What is the right quantity of sex?

What is the right quantity of sex ?
People are afraid that they don't have enough sex or too much sex. What is the correct quantity?

As a sexologist and a clinician specializing in sex and intimacy, the frequency of sexual interactions is two of the issues I hear about most often. Some people are worried because they are hyper-sexual or sexually addicted; others think something could go wrong because they don't have sufficient sex. Naturally, this raises the question: how many sex should we have?
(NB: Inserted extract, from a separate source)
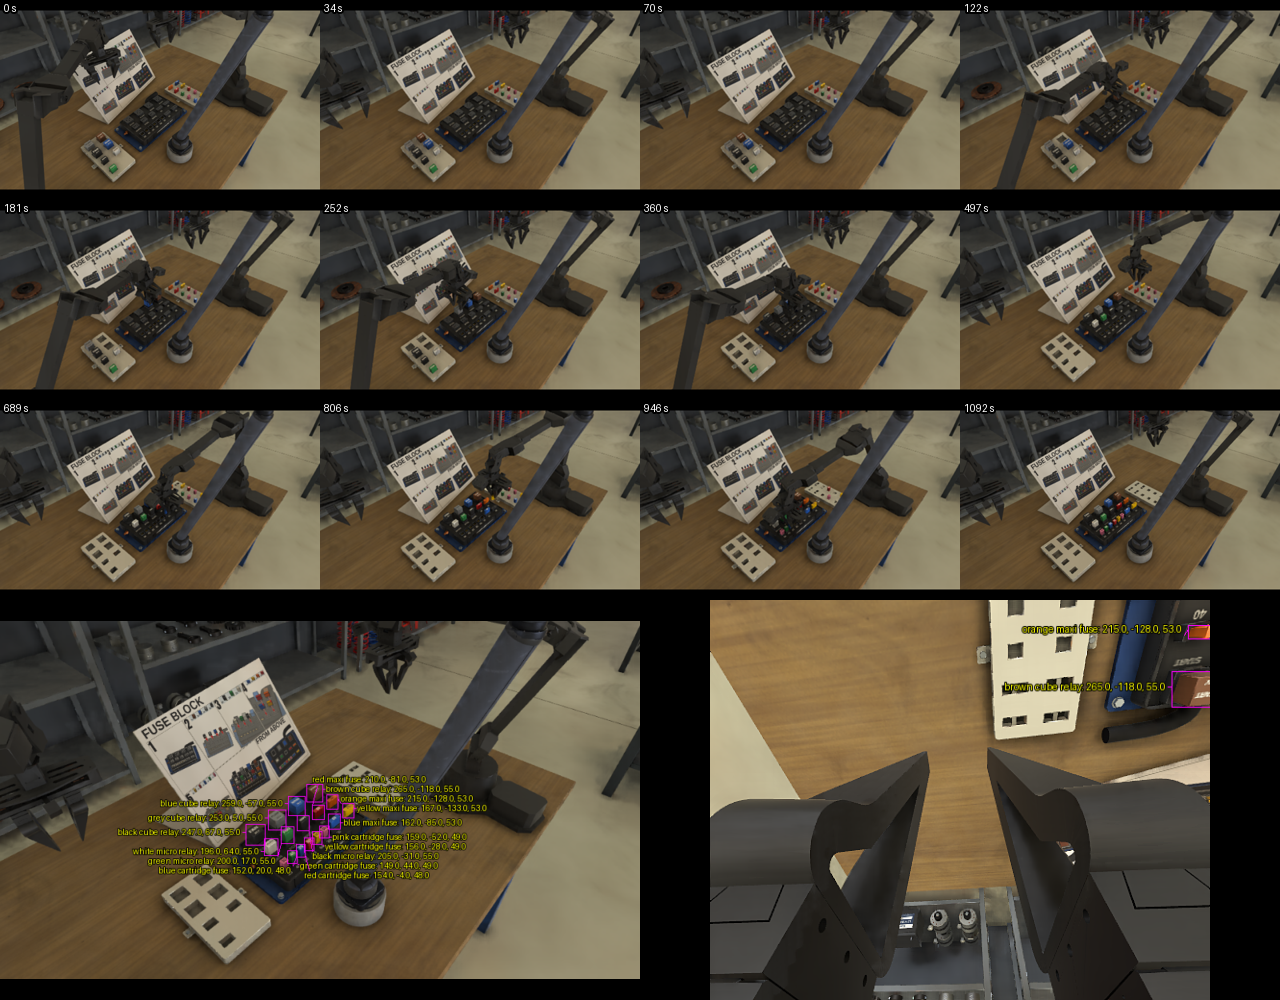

What is the right quantity of sex ?

How Much Sex is the Right Amount of Sex?

Whatever the worry – be it too much sex or not enough sex – the individuals and couples who ask about sexual frequency are typically experiencing a considerable amount of anxiety and stress about their sex life (or lack thereof). Usually, they want to know what is normal. Often, they’ve done an internet search and found a ridiculously wide array of opinions and dubious facts that are more likely to confuse than enlighten.
Some of the most methodically obtained data (and therefore the most likely to be accurate) is provided by the General Social Survey, which has tracked American sexual behaviors since the early 1970s. The GSS suggests that heterosexual married couples have sex approximately 58 times per year. But this number does not consider the age of the couple or how long they’ve been together. In other words, this statistic doesn’t differentiate between people in their 20s and senior citizens, or people who just got married and those who’ve been together for a few decades. Other information provided by the GSS more helpfully suggests that couples in their 20s have sex an average of 111 times per year, and that the frequency of sex drops approximately 20 percent per decade as couples get older.
Are you counting decades and percentages on your fingers right now?
Unfortunately for those seeking accurate answers about ‘normal sexual frequency’ even the GSS data may be misleading. For instance, the GSS says heterosexual men over 18 say they have sex with another person 63 times per year on average, using a condom 23% of the time. This adds up to more than 1.6 billion heterosexual male condom uses per year. Meanwhile, heterosexual women say they have sex with another person 55 times per year, on average, using a condom 16% of the time. This adds up to 1.1 billion condom uses per year. Are the men lying, or are the women lying?
In point of fact, they’re both lying. Fewer than 600 billion condoms are sold in the US each year. And at least a few of those are used by gay men, with countless others rotting in the wallets of hopeful teenage boys. These discrepancies tell us that it’s incredibly difficult to obtain accurate information about sexual activity and behavior, even when the questions are being asked by reputable research organizations like the GSS. So, from a statistics perspective, we really don’t have any idea what’s ‘normal’ when it comes to sexual frequency.
In my experience as a sexologist and therapist, healthy sexual frequency is an individual preference. One person or couple might be having sex several times per week and think that’s not nearly enough. Another person or couple might be having once per month and feel that’s sufficient or even more than sufficient. And there is nothing wrong with either of those scenarios. Either way – lots of sex or very little sex – there is no need for anxiety and stress. Having sex more often than normal (whatever you perceive ‘normal’ to be) does not make you a sex addict. Having sex less frequently than normal (again, whatever you perceive ‘normal’ to be) does not mean you’re clinically undersexed.
If either of these extremes is causing you significant distress, of course, and if hearing the facts about sexual frequency (such as they are) does not help to alleviate your distress, you may want to seek professional assistance. On the other hand, if the simple realization that you are probably more ‘normal’ than you thought diminishes your stress and anxiety, then you should proceed accordingly.
Short of addiction, human sexuality is immensely varied in terms of what people like to do and how often they like to do it. And those desires can be significantly influenced by a wide variety of factors, ranging from age and physical health to psychological well-being and feelings of emotional intimacy. Which means there’s no such thing as normal when it comes to sexual behaviors and frequency. In my opinion, if you’re comfortable with the amount of sex you’re having, you’re having the right amount of sex. Even if that amount is ‘a lot’ or ‘none at all.’ As long as your sexual activity (or lack thereof) is not creating negative life consequences, diminishing your self-esteem, harming others, breaking the law, or causing problems in your relationship (if you’re in one), you needn’t worry.
If you feel that you may be addicted to sex or porn, a completely anonymous 25-question Sex and Porn Addiction Self-Assessment can be found at SexandRelationshipHealing.com, along with free articles, podcasts, webinars, and live online Q&A sessions. Information about treatment for sex addiction, porn addiction, and fused substance use and sexual behavior can be found at SeekingIntegrity.com.